Читаем Необычное литературоведение полностью

Газеты вели себя, как люди, они жаловались и негодовали, просили и требовали, влюблялись и проклинали — ни одна человеческая страсть их не миновала. Это было естественным, ибо газеты делались людьми, вкладывавшими в них разум и чувство, темперамент и характер. Но сами люди отличались друг от друга не только цветом волос и глаз, ростом и походкой, одни молились на короля, а другие требовали отсечь ему голову — различие, как видите, существенное. За людьми стояли партии, а за партиями классы — газетная полемика охватывала интересы уже не тысяч, а миллионов французов. Пламенный Марат издавал «Друг народа» — боевую газету революционного якобинства, яростно ополчившуюся на происки двора, требовавшую дальнейшего развертывания и углубления революции. Но были десятки газет, противостоявших ей, — роялистских и жирондистских. Исход борьбы решила воля французского народа, и в 1793 году якобинская диктатура выразила эту волю ликвидацией антиреволюционных газет. После термидора крупная буржуазия, пришедшая к власти, взяла продолжительный реванш — революционная печать с тех пор усиленно подавлялась, сперва с необходимым камуфляжем, а потом в открытую.

Мы видим, что газетная борьба точно соответствовала политической и классовой борьбе. И, как между людьми, дело оканчивалось жертвами. Последовательно шли на эшафот роялисты, жирондисты, якобинцы, и вместе с ними умирали их газеты. Умирали, правда, не навсегда, одни воскрешались в памяти потомков черной, а другие — благодарной памятью. «Друг народа» Марата, выпускавшийся им до последнего дня жизни, по сию пору остался замечательным образцом революционной публицистики, изучение которого необходимо для каждого прогрессивного журналиста.

В России книгопечатание вызвало к жизни периодику далеко не сразу.

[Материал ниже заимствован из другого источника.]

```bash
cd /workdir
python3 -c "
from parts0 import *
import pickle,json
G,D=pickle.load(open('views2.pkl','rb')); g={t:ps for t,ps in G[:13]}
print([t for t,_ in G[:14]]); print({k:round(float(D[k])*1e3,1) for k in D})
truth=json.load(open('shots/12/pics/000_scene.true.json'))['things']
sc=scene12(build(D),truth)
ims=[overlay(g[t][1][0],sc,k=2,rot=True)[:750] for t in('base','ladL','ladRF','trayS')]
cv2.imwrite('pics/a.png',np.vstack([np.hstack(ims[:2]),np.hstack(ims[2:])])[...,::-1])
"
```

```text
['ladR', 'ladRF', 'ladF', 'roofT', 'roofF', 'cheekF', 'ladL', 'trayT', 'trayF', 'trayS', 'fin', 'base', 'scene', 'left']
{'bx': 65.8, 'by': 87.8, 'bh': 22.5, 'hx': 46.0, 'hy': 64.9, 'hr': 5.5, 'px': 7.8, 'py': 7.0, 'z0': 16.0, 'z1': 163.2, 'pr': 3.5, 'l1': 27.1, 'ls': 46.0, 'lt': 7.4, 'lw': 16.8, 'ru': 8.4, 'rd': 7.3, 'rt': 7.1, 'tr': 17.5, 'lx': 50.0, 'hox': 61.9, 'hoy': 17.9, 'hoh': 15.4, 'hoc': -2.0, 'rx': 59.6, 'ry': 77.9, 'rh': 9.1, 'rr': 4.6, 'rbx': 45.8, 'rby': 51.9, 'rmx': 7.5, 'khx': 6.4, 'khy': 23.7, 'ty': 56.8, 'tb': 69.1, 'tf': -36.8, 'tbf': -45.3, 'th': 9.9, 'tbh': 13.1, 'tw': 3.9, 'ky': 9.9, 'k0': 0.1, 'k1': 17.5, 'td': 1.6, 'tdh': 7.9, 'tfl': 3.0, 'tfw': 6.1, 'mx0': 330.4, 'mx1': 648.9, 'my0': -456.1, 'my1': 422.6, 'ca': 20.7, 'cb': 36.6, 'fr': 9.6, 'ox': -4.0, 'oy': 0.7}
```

В прошлой главе вы, быть может, обратили внимание на разрыв, образовавшийся в печатном деле после бегства из Москвы Ивана Федорова и Петра Мстиславца. Новый печатный двор, поставленный после сожженного, снова погиб в 1571 году во время большого московского пожара, и печатание книг приостановилось в Москве почти на 20 лет. Царь, правда, завел в Александровской слободе небольшую типографию, куда вызвал Андроника Невежу, напечатавшего там «Псалтырь», но тем пока дело и кончилось.

В упоминавшейся в той же главе книге Олеария есть любопытное место: «Недалеко от Коломны нашли мы на дороге, идущей кустарником, огромный широкий камень, похожий на надгробный, который тиран Иван Васильевич приказал привезти из Ливонии в Москву; но когда возчики, везшие этот камень, узнали, что тиран умер, они бросили его и оставили на этом месте». Слово «тиран» к середине XVII века, когда Олеарий писал свою книгу, не успело еще приобрести революционно-негодующего оттенка, оно употреблялось в смысле «самовластца», как в свое время именовали себя, к примеру, Сфорца и Медичи. Никакой попытки узнать, что это за камень и на что он понадобился царю в Москве, Олеарий не сделал. Но в этом путевом наблюдении нас интересует другое: полная отторженность подданных от государевых начинаний. Вполне вероятно, что этот камень нужен был царю для какого-нибудь благого дела — ну хоть новую паперть соорудить перед Успенским собором. Но возчикам до этого государева дела никакого своего дела нет. И лишь прослышали, что помер «Бога в Троице славимый милостью великой государь, царь и великий князь Иван Васильевич всея Руси», как не дослушав возглашаемого с амвона титула «Владимирский, Московский, Новгородский, царь Казанский, царь Астраханский…», давай бог ноги.



Кажется, нечто подобное произошло с печатным делом, но еще до смерти Ивана Грозного. Вначале он проявил к нему недюжинный интерес, и по его указу оно началось в Москве. Книгопечатанию посчастливилось, что во главе его стали такие подвижники, как Иван Федоров и Петр Мстиславец. Результат известен. Появился шедевр печатного дела — «Апостол». Но затем по причинам, изложенным в прошлой главе, царь «попустил» ненавистникам типографии и, по сути, вынудил к бегству первопечатников. Восстановив сгоревший печатный двор, Иван Грозный после второго его пожара, видимо, совсем уже оравнодушел к печатному делу. Андроник Невежа по характеру, видимо, никак не мог равняться с первопечатниками, он был последователь, а не начинатель. А в народе просветительская идея еще не успела пустить цепкие корни. Книгопечатание было, видимо, воспринято как временная блажь царя и близкая к ереси выдумка кремлевского дьякона. И — на двадцать лет вперед — давай бог ноги.